Modeling uncertainty for Gaussian Splatting
This work addresses the problem of unreliable synthesized views for practitioners in computer vision, providing a method to assess confidence in outputs, though it is incremental as it builds on existing Gaussian Splatting techniques.
The paper tackles the lack of uncertainty estimation in Gaussian Splatting for novel-view synthesis by introducing Stochastic Gaussian Splatting, which integrates variational inference and a new loss term to optimize uncertainty prediction, achieving improved image rendering quality and uncertainty accuracy on the LLFF dataset.
We present Stochastic Gaussian Splatting (SGS): the first framework for uncertainty estimation using Gaussian Splatting (GS). GS recently advanced the novel-view synthesis field by achieving impressive reconstruction quality at a fraction of the computational cost of Neural Radiance Fields (NeRF). However, contrary to the latter, it still lacks the ability to provide information about the confidence associated with their outputs.
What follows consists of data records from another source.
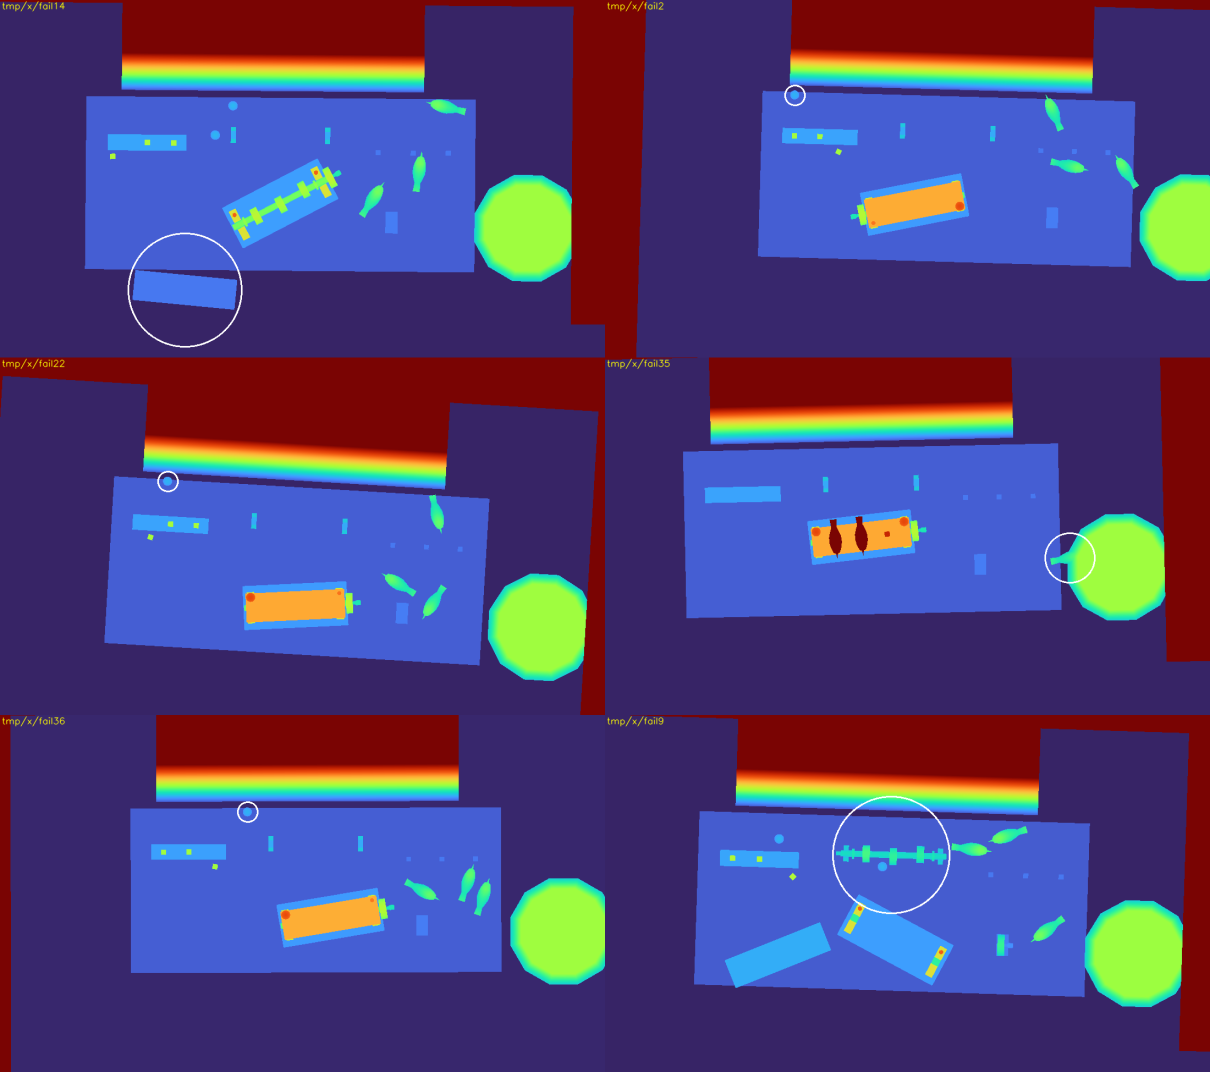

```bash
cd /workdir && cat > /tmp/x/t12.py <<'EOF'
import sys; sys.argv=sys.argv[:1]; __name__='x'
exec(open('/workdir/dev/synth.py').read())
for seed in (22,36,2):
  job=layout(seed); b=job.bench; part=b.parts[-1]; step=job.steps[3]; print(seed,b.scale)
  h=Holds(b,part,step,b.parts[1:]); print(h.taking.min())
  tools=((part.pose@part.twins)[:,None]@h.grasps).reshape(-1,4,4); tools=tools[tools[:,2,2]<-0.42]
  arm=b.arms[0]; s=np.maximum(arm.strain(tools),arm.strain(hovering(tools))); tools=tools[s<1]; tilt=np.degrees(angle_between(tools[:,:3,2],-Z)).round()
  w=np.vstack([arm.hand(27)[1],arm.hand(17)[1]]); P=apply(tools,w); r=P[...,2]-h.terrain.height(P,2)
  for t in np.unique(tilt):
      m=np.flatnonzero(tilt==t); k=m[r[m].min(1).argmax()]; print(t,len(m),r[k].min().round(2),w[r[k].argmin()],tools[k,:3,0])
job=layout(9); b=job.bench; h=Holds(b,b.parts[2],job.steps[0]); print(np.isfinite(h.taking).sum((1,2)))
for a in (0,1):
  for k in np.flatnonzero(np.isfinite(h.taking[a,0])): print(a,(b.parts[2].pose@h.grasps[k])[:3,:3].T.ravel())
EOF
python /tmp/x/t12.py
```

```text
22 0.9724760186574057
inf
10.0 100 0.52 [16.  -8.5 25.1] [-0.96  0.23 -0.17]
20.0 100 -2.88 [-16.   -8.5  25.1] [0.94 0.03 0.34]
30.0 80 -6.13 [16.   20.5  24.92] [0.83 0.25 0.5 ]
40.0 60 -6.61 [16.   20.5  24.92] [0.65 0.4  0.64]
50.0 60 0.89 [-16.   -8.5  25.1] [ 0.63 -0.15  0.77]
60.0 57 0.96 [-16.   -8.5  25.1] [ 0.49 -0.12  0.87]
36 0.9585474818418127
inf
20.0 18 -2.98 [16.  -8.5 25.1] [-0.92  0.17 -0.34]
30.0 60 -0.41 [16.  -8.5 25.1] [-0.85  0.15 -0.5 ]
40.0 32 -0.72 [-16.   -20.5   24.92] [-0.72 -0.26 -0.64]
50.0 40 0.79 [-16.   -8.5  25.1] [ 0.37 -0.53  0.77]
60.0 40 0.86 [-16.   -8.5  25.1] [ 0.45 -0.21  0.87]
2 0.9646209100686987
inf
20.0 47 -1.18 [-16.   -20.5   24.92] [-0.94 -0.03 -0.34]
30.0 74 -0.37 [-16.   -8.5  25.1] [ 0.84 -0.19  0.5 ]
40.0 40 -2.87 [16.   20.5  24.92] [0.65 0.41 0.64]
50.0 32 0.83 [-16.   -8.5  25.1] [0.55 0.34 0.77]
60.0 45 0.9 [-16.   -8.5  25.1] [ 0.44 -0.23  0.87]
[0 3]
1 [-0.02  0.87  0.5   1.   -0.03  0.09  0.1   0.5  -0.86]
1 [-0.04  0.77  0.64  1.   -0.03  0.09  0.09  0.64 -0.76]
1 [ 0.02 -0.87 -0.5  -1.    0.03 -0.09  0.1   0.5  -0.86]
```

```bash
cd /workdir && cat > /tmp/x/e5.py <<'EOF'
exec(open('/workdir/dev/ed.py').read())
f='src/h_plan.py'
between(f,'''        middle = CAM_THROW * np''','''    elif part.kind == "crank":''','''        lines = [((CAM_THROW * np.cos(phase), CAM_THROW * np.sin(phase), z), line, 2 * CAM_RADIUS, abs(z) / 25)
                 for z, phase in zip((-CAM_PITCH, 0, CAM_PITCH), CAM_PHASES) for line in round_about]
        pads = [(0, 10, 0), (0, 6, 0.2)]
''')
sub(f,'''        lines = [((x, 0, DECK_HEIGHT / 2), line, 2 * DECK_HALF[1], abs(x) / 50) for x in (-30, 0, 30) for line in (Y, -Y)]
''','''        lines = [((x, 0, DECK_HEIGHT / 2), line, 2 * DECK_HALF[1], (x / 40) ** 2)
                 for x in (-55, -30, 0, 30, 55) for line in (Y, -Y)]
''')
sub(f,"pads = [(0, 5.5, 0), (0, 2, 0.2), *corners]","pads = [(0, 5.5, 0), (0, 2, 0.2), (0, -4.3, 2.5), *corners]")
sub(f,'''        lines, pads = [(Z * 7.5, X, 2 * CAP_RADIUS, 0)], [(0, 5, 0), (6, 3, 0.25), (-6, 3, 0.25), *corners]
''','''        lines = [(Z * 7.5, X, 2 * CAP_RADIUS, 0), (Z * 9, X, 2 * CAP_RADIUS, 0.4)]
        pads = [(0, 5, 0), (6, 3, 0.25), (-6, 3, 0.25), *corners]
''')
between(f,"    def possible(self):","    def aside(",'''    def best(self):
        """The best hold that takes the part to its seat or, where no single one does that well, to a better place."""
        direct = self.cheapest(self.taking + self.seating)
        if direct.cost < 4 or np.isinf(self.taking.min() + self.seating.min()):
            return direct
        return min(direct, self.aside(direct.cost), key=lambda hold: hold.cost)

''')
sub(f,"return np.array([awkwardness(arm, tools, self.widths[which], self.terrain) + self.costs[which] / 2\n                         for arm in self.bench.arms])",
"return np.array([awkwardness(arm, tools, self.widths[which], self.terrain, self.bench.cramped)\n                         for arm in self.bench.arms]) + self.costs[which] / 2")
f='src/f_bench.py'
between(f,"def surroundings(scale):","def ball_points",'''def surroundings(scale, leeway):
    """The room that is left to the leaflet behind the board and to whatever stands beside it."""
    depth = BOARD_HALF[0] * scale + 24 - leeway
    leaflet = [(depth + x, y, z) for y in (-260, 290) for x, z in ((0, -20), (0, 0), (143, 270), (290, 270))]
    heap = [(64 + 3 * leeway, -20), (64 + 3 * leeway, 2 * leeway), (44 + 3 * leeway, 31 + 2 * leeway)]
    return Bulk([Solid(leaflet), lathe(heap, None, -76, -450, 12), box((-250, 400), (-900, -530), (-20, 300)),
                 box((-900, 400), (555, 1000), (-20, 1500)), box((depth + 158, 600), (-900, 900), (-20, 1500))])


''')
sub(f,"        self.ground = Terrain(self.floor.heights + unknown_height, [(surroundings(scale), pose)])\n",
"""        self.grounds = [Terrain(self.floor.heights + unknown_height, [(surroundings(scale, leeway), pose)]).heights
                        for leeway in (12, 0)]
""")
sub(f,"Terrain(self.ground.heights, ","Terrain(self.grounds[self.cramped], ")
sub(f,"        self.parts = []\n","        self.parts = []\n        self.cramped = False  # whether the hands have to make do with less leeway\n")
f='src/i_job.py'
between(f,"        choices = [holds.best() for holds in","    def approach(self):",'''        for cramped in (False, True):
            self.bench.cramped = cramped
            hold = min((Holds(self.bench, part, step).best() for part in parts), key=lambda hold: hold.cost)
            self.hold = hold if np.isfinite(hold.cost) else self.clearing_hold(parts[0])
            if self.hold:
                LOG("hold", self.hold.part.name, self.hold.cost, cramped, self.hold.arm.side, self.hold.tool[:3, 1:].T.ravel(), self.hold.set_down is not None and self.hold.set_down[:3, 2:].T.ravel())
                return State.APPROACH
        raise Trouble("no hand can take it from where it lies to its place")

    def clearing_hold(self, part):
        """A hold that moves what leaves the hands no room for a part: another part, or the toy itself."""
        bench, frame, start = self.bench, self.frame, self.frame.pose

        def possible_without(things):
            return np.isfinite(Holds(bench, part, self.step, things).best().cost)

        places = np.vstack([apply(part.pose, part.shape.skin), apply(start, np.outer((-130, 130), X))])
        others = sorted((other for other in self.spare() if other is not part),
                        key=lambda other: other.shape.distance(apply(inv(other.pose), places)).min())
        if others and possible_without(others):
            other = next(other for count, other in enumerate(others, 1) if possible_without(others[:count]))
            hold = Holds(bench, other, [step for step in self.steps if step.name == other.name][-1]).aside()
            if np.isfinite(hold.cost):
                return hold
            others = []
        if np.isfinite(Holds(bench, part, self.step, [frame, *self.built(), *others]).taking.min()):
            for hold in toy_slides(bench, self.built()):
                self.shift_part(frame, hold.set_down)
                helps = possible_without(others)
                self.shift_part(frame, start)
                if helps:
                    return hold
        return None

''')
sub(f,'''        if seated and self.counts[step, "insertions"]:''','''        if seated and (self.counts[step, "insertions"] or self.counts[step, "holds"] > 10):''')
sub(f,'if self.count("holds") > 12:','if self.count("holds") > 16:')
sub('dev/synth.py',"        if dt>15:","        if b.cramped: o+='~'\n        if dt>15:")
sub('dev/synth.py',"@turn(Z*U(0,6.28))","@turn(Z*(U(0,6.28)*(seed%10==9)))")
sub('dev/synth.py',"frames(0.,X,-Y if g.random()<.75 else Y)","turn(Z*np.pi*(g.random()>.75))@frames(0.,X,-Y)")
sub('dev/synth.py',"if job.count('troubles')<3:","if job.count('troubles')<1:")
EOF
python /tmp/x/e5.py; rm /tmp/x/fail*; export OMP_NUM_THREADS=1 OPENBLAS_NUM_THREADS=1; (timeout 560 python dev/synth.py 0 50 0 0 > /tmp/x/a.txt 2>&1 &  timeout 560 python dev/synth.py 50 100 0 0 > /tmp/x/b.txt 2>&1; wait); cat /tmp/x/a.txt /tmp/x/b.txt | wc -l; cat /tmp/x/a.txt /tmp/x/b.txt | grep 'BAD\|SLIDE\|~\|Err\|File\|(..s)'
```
To address this limitation, in this paper, we introduce a Variational Inference-based approach that seamlessly integrates uncertainty prediction into the common rendering pipeline of GS. Additionally, we introduce the Area Under Sparsification Error (AUSE) as a new term in the loss function, enabling optimization of uncertainty estimation alongside image reconstruction. Experimental results on the LLFF dataset demonstrate that our method outperforms existing approaches in terms of both image rendering quality and uncertainty estimation accuracy. Overall, our framework equips practitioners with valuable insights into the reliability of synthesized views, facilitating safer decision-making in real-world applications.